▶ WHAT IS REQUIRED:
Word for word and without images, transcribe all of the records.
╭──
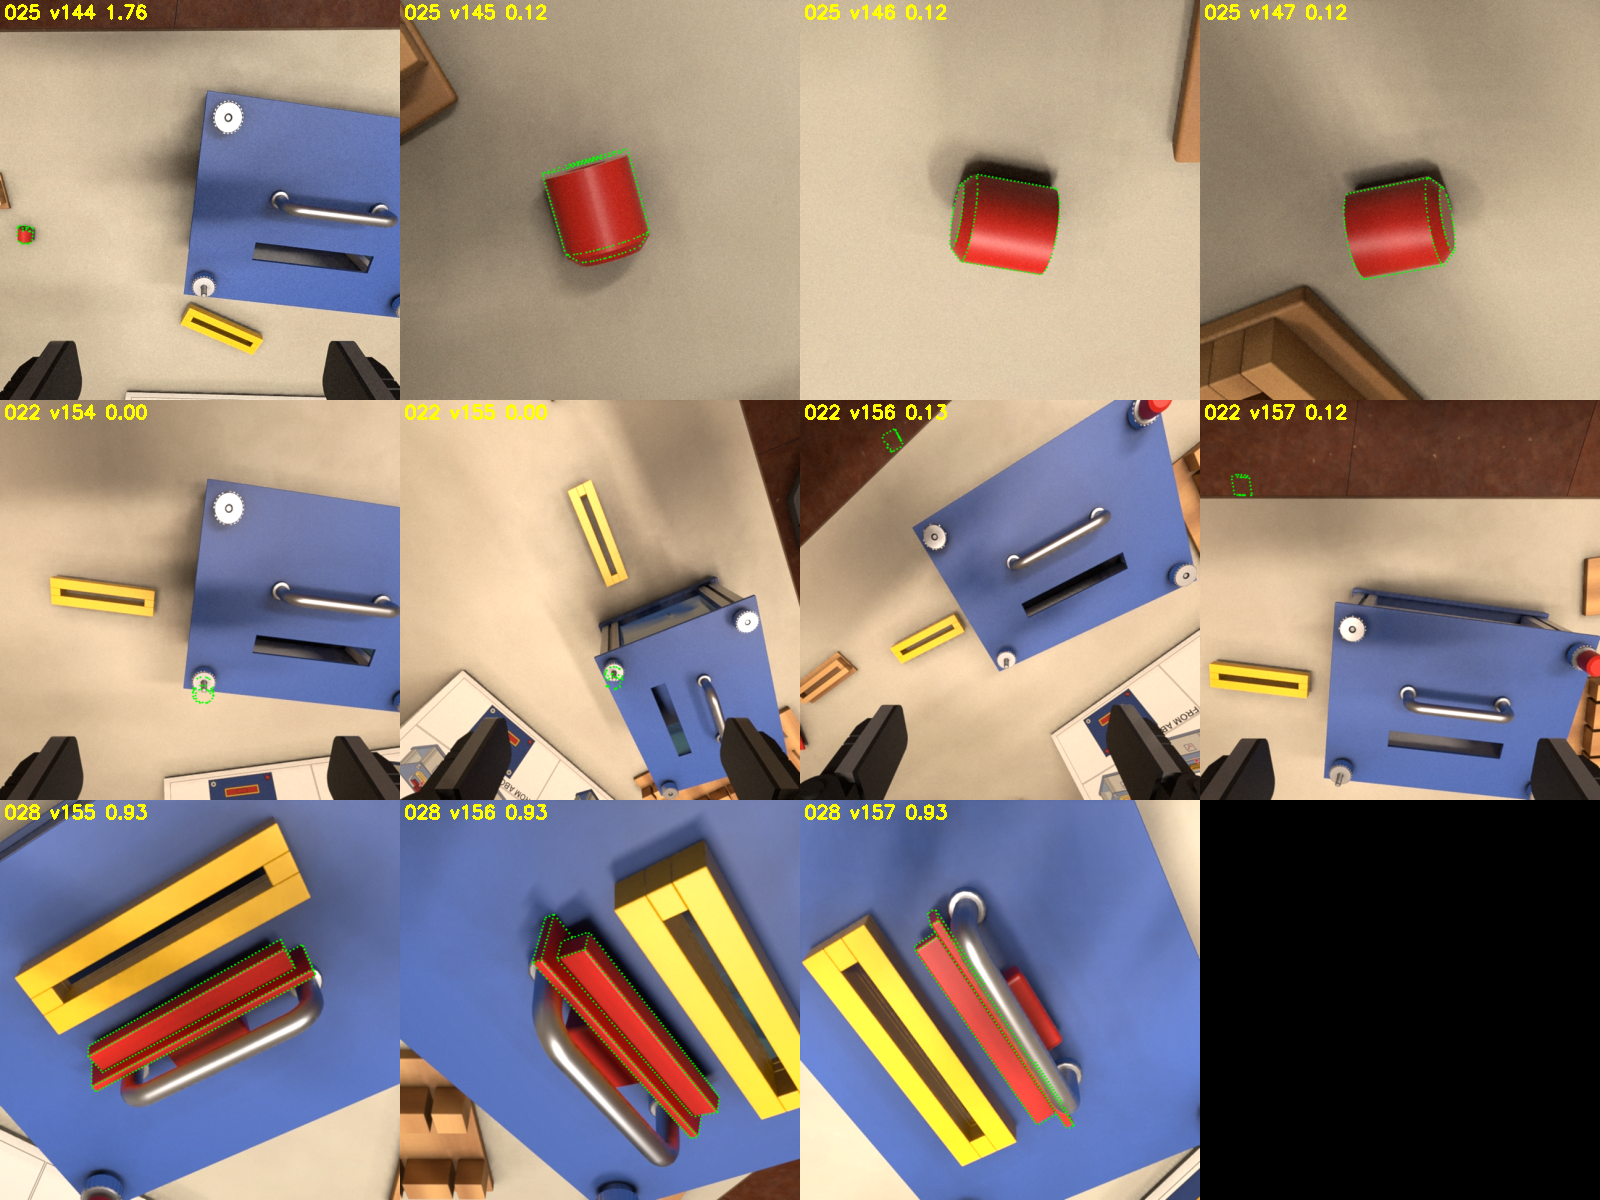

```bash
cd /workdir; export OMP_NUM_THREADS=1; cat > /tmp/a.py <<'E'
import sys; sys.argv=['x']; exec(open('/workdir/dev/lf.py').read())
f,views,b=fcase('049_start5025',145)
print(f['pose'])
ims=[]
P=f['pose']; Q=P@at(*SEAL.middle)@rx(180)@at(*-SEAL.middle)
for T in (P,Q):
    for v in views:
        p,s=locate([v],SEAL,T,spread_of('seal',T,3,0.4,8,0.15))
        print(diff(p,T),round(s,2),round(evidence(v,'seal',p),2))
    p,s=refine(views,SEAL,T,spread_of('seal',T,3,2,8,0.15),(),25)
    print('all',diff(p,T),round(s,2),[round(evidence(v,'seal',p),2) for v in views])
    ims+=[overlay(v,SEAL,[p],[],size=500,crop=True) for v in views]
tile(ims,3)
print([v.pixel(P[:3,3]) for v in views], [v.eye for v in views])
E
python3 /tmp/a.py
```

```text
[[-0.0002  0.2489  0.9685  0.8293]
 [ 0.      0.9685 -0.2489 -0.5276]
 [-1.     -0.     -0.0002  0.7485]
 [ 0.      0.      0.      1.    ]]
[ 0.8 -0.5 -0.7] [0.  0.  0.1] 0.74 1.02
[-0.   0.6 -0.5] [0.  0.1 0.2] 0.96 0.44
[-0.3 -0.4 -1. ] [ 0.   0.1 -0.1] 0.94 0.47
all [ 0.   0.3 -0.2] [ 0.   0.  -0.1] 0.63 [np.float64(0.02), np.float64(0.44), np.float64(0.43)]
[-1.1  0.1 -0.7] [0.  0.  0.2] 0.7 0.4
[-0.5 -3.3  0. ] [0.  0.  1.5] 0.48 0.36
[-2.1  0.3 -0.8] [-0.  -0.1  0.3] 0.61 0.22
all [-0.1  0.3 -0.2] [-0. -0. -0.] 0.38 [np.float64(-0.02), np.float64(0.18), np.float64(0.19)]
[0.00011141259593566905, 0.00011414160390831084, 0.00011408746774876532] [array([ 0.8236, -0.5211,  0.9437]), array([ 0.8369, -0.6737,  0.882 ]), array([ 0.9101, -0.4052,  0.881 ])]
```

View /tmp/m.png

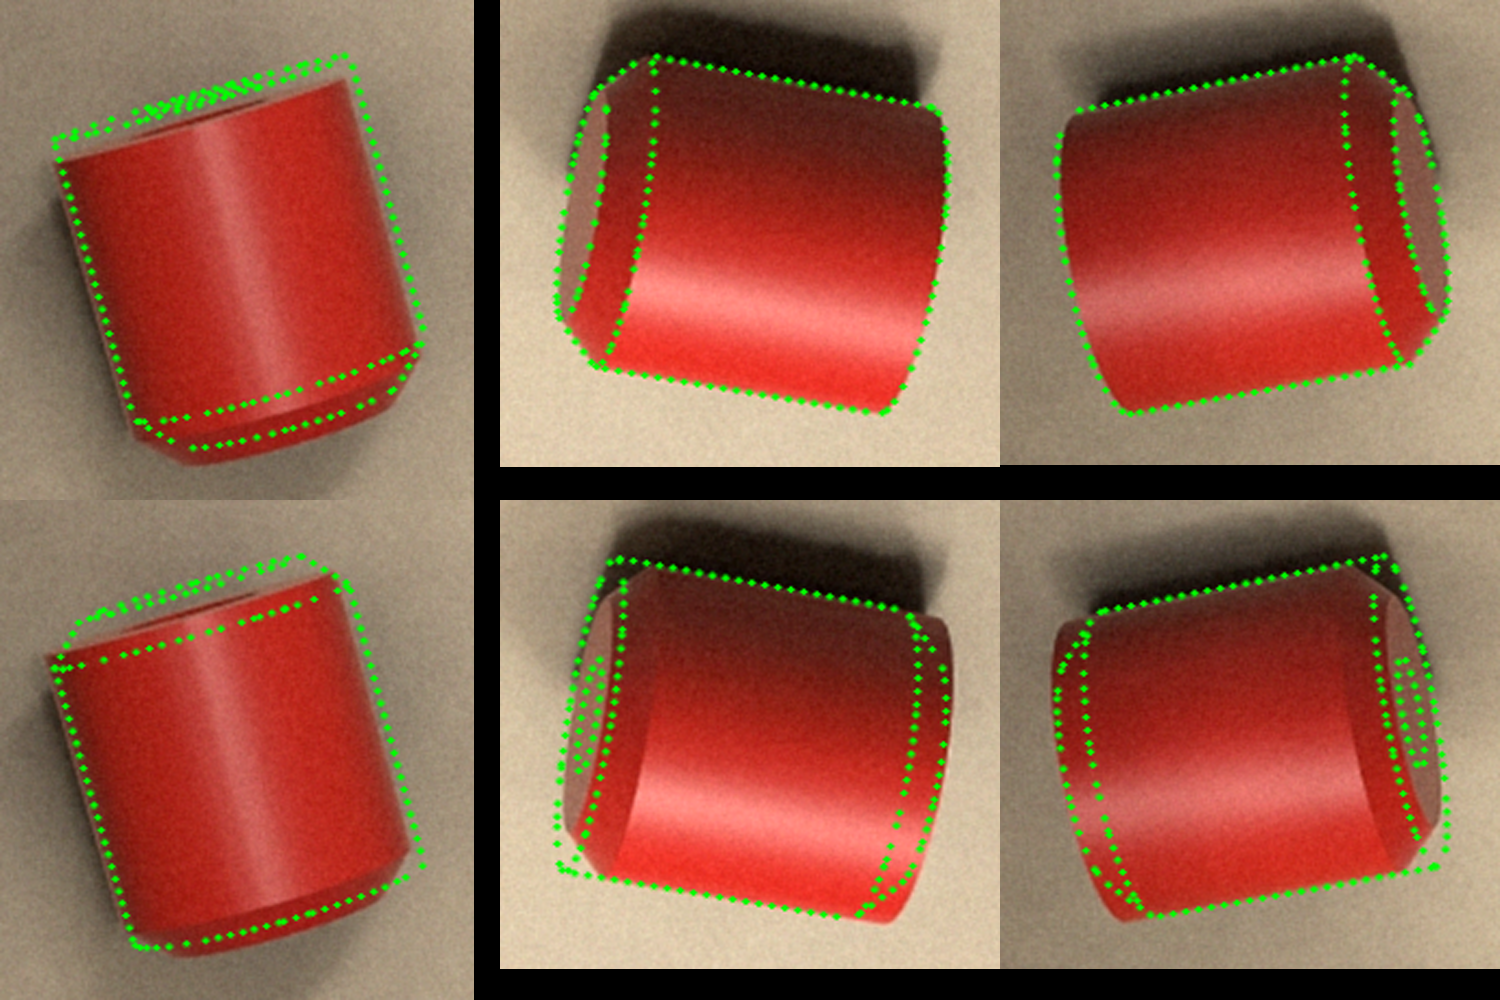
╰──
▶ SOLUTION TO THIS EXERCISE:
```bash
cd /workdir; export OMP_NUM_THREADS=1; cat > /tmp/a.py <<'E'
import sys; sys.argv=['x']; exec(open('/workdir/dev/lf.py').read())
f,views,b=fcase('049_start5025',145)
print(f['pose'])
ims=[]
P=f['pose']; Q=P@at(*SEAL.middle)@rx(180)@at(*-SEAL.middle)
for T in (P,Q):
    for v in views:
        p,s=locate([v],SEAL,T,spread_of('seal',T,3,0.4,8,0.15))
        print(diff(p,T),round(s,2),round(evidence(v,'seal',p),2))
    p,s=refine(views,SEAL,T,spread_of('seal',T,3,2,8,0.15),(),25)
    print('all',diff(p,T),round(s,2),[round(evidence(v,'seal',p),2) for v in views])
    ims+=[overlay(v,SEAL,[p],[],size=500,crop=True) for v in views]
tile(ims,3)
print([v.pixel(P[:3,3]) for v in views], [v.eye for v in views])
E
python3 /tmp/a.py
```

```text
[[-0.0002  0.2489  0.9685  0.8293]
 [ 0.      0.9685 -0.2489 -0.5276]
 [-1.     -0.     -0.0002  0.7485]
 [ 0.      0.      0.      1.    ]]
[ 0.8 -0.5 -0.7] [0.  0.  0.1] 0.74 1.02
[-0.   0.6 -0.5] [0.  0.1 0.2] 0.96 0.44
[-0.3 -0.4 -1. ] [ 0.   0.1 -0.1] 0.94 0.47
all [ 0.   0.3 -0.2] [ 0.   0.  -0.1] 0.63 [np.float64(0.02), np.float64(0.44), np.float64(0.43)]
[-1.1  0.1 -0.7] [0.  0.  0.2] 0.7 0.4
[-0.5 -3.3  0. ] [0.  0.  1.5] 0.48 0.36
[-2.1  0.3 -0.8] [-0.  -0.1  0.3] 0.61 0.22
all [-0.1  0.3 -0.2] [-0. -0. -0.] 0.38 [np.float64(-0.02), np.float64(0.18), np.float64(0.19)]
[0.00011141259593566905, 0.00011414160390831084, 0.00011408746774876532] [array([ 0.8236, -0.5211,  0.9437]), array([ 0.8369, -0.6737,  0.882 ]), array([ 0.9101, -0.4052,  0.881 ])]
```

View /tmp/m.png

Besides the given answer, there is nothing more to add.